Prices spiked particularly high in the Midwest because Isaac forced Shell to close a pipeline that delivers crude from St. James, La. to refineries in the region.
Gasoline prices are particularly vulnerable to spikes around this time of year. Refiners keep a low supply of more expensive blends as driving season ends, knowing they’ll soon be able to make cheaper winter blends of gasoline.
“We are really working with a just-in-time delivery system,” said Tom Kloza, chief oil analyst at the Oil Price Information Service.
Pump prices were on the rise even before Isaac blew in. The average price for gas rose about 40 cents from July 1 to mid-August because of higher oil prices and refinery problems in the Midwest and West Coast. At $3.80 per gallon, the national average is the highest since May 1 and well above the previous record for Aug. 29, $3.67 in 2008.

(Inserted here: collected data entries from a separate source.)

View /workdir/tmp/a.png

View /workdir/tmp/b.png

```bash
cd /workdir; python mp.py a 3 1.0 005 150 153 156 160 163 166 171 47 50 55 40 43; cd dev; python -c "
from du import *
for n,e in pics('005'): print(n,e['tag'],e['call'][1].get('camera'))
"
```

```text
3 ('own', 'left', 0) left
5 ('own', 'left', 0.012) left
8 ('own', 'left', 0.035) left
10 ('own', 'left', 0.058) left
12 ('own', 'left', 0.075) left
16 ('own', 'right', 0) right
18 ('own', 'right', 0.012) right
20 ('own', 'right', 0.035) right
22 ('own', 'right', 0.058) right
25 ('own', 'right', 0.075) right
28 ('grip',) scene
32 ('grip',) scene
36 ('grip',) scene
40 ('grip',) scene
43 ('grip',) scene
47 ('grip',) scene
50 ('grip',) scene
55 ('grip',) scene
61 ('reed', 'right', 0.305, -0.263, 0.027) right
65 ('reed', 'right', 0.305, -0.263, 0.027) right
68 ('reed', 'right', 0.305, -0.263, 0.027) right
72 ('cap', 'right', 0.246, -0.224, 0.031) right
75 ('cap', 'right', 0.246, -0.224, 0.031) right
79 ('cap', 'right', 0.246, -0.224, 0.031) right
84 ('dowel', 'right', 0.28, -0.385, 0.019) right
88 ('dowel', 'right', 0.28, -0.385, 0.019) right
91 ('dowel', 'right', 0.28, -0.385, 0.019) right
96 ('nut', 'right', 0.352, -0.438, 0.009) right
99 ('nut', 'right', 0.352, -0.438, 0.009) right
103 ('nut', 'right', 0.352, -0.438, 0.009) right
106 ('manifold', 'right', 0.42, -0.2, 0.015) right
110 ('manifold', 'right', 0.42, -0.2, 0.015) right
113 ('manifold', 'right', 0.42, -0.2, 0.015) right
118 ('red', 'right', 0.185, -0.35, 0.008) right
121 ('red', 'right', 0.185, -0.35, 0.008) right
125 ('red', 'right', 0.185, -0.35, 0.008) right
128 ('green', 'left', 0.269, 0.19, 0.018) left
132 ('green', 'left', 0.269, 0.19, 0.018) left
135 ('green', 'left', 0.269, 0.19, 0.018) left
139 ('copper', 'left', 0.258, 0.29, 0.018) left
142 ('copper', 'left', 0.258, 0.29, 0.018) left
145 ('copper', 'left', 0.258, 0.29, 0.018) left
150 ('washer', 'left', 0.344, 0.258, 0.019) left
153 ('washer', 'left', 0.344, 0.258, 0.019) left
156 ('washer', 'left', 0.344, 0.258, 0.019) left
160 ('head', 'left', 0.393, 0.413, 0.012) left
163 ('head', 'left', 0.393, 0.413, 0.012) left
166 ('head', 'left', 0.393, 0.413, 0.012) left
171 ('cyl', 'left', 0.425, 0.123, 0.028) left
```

Wednesday’s jump of a nickel was the 10th biggest one-day jump on record, according to OPIS, and the biggest since the average price rose 6 cents on February 15, 2011 when turmoil in Libya was rising.
But prices could quickly come down if refineries can soon get up and running. Crude oil prices fell Wednesday and wholesale gasoline prices fell the past two days, suggesting the spike in retail gasoline prices could be short-lived. Americans will soon do less driving and the switch to cheaper blends will be well underway by mid-September.
That’s still too late for Sharon Simon of Gadsden, Ala. She’s driving 900 miles north to her daughter’s wedding in Olean, N.Y. this weekend, and will now have to spend an extra $30 to $50 on gasoline for the trip. “Just as we are getting ready to head out the prices go up,” she said. “I’m fed up with the surge in price every time there is a holiday.”